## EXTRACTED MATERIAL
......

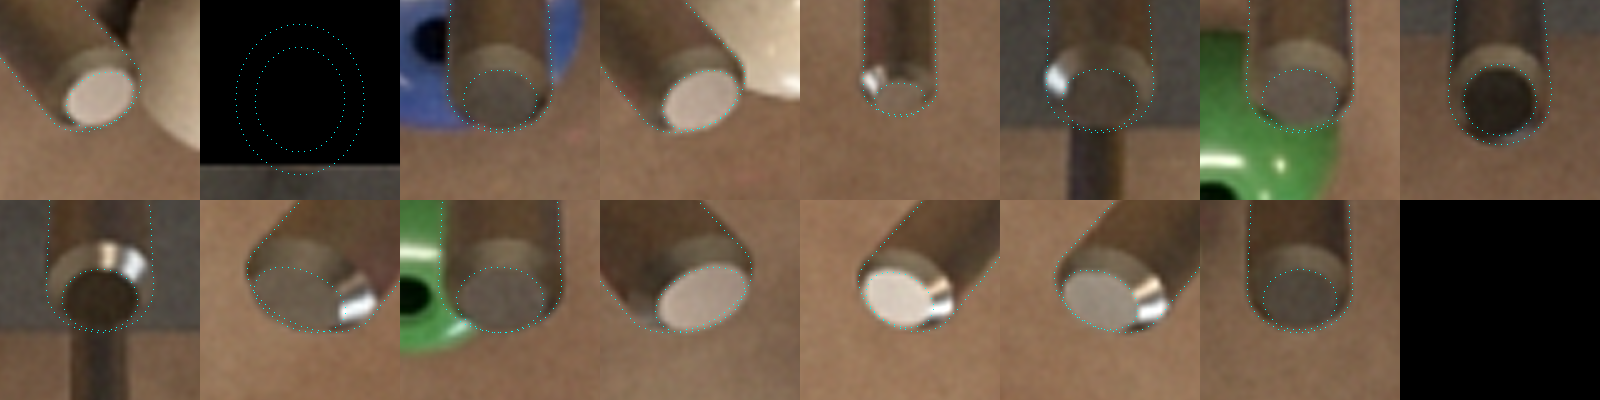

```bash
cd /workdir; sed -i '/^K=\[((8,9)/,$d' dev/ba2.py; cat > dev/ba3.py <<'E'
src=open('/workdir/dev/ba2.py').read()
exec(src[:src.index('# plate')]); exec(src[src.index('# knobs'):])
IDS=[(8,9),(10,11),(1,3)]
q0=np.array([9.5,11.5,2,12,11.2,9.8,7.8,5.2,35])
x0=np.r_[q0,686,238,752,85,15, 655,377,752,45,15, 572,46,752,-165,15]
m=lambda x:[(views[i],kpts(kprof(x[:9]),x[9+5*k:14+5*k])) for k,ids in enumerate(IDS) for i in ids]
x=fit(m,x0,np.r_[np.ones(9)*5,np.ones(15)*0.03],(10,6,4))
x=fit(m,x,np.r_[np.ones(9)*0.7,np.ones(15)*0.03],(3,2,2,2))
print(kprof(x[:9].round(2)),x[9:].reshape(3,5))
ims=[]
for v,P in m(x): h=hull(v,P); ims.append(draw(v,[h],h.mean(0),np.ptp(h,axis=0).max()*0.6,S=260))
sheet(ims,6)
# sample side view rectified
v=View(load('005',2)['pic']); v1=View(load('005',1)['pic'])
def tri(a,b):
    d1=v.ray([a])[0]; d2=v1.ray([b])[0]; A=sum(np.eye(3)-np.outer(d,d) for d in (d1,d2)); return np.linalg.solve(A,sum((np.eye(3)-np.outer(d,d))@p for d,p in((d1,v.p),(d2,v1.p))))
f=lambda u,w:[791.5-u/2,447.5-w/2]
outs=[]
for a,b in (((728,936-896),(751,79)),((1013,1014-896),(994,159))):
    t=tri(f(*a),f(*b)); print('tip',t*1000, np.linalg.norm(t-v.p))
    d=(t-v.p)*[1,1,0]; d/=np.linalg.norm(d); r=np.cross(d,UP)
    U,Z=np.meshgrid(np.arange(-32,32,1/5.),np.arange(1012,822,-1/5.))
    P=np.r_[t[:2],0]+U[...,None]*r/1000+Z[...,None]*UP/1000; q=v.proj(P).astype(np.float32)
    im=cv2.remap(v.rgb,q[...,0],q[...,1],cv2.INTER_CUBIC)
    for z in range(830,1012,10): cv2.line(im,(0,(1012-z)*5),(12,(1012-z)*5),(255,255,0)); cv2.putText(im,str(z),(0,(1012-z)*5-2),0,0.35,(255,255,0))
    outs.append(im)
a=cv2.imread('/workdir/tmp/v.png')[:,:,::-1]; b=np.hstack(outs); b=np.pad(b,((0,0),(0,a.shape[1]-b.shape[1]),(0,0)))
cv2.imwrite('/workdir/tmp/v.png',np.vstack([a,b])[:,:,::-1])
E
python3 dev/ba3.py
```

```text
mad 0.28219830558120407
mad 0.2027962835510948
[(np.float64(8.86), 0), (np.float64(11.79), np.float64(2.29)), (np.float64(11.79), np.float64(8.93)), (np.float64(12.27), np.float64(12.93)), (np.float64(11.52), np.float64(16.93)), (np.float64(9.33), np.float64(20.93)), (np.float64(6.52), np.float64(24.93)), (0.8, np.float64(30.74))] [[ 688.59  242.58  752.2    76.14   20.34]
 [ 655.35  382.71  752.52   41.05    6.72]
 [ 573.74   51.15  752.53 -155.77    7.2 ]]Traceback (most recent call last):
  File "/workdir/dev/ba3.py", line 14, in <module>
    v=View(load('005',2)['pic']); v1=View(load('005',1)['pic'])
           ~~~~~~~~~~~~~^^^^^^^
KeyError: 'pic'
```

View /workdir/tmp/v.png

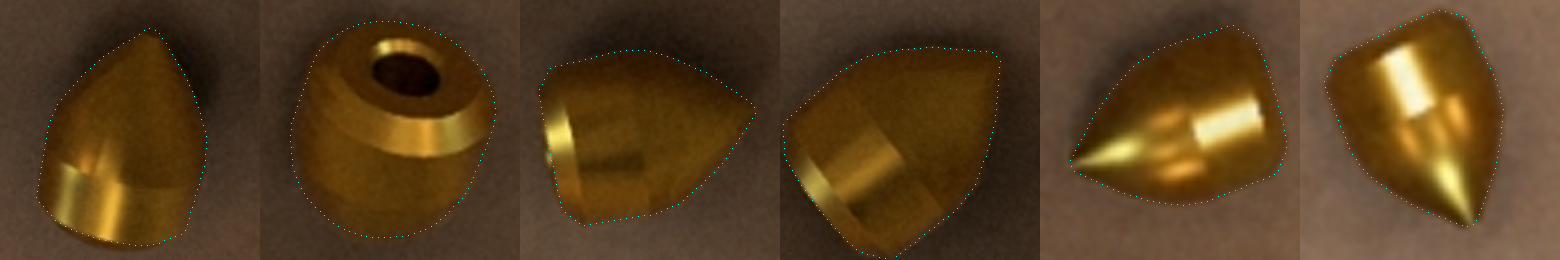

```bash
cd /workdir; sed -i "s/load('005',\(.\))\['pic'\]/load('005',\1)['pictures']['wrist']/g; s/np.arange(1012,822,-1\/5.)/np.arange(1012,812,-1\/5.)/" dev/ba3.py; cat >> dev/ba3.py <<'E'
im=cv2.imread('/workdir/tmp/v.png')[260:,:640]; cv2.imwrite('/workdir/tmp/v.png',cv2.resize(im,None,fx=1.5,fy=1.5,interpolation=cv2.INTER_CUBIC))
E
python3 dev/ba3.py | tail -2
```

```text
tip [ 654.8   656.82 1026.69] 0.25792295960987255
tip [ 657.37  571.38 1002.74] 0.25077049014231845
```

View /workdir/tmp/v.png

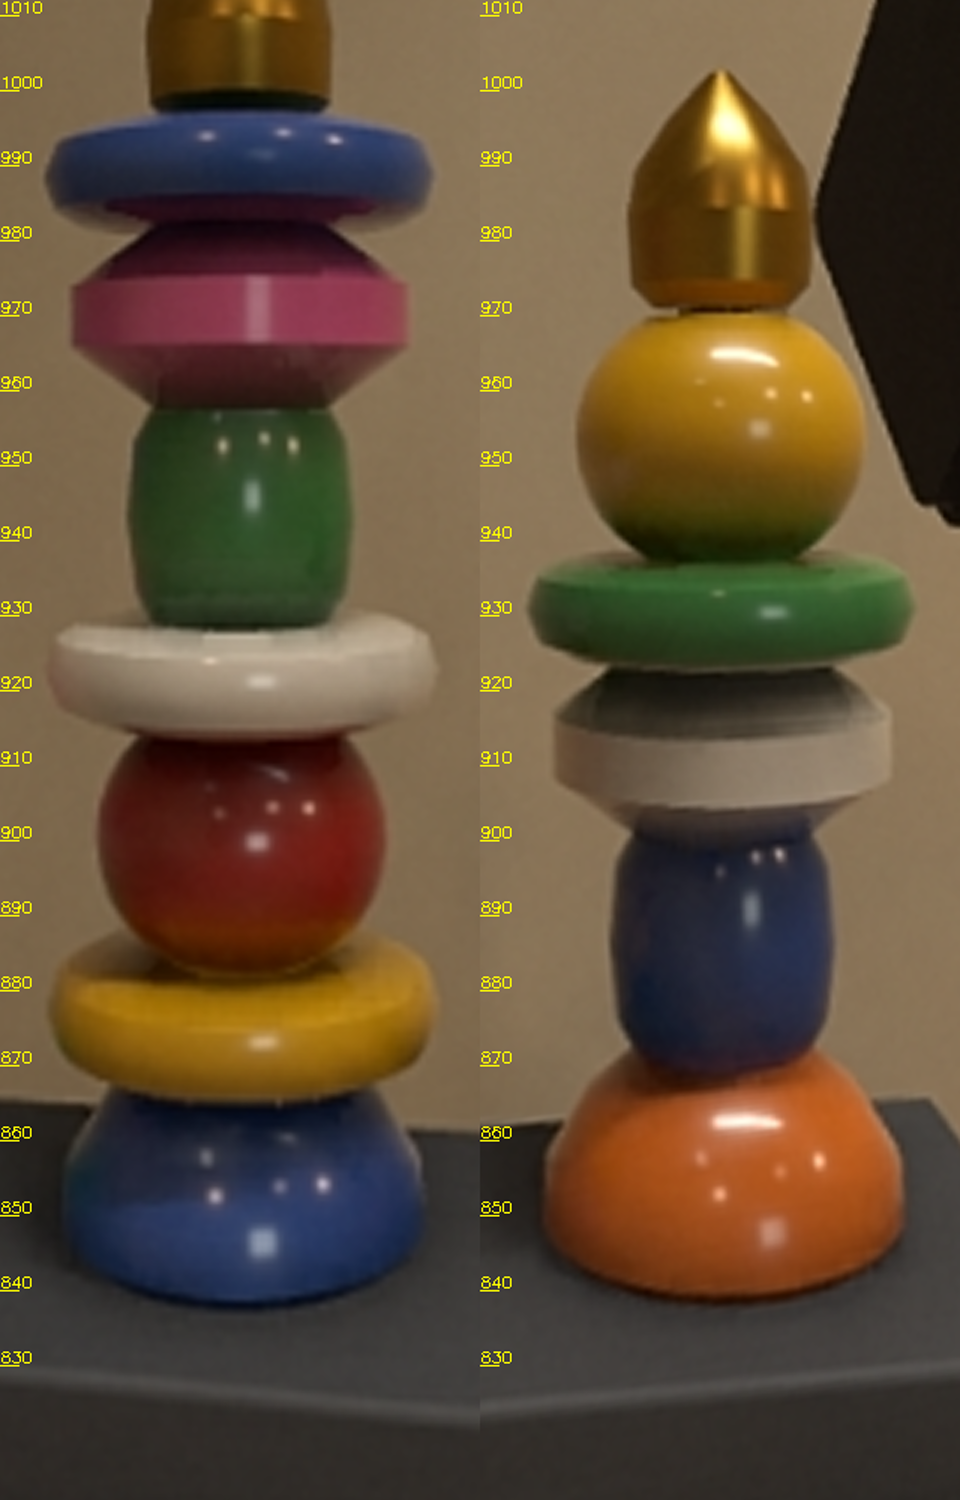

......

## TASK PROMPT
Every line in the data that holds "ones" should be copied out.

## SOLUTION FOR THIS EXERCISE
x=fit(m,x0,np.r_[np.ones(9)*5,np.ones(15)*0.03],(10,6,4))
x=fit(m,x,np.r_[np.ones(9)*0.7,np.ones(15)*0.03],(3,2,2,2))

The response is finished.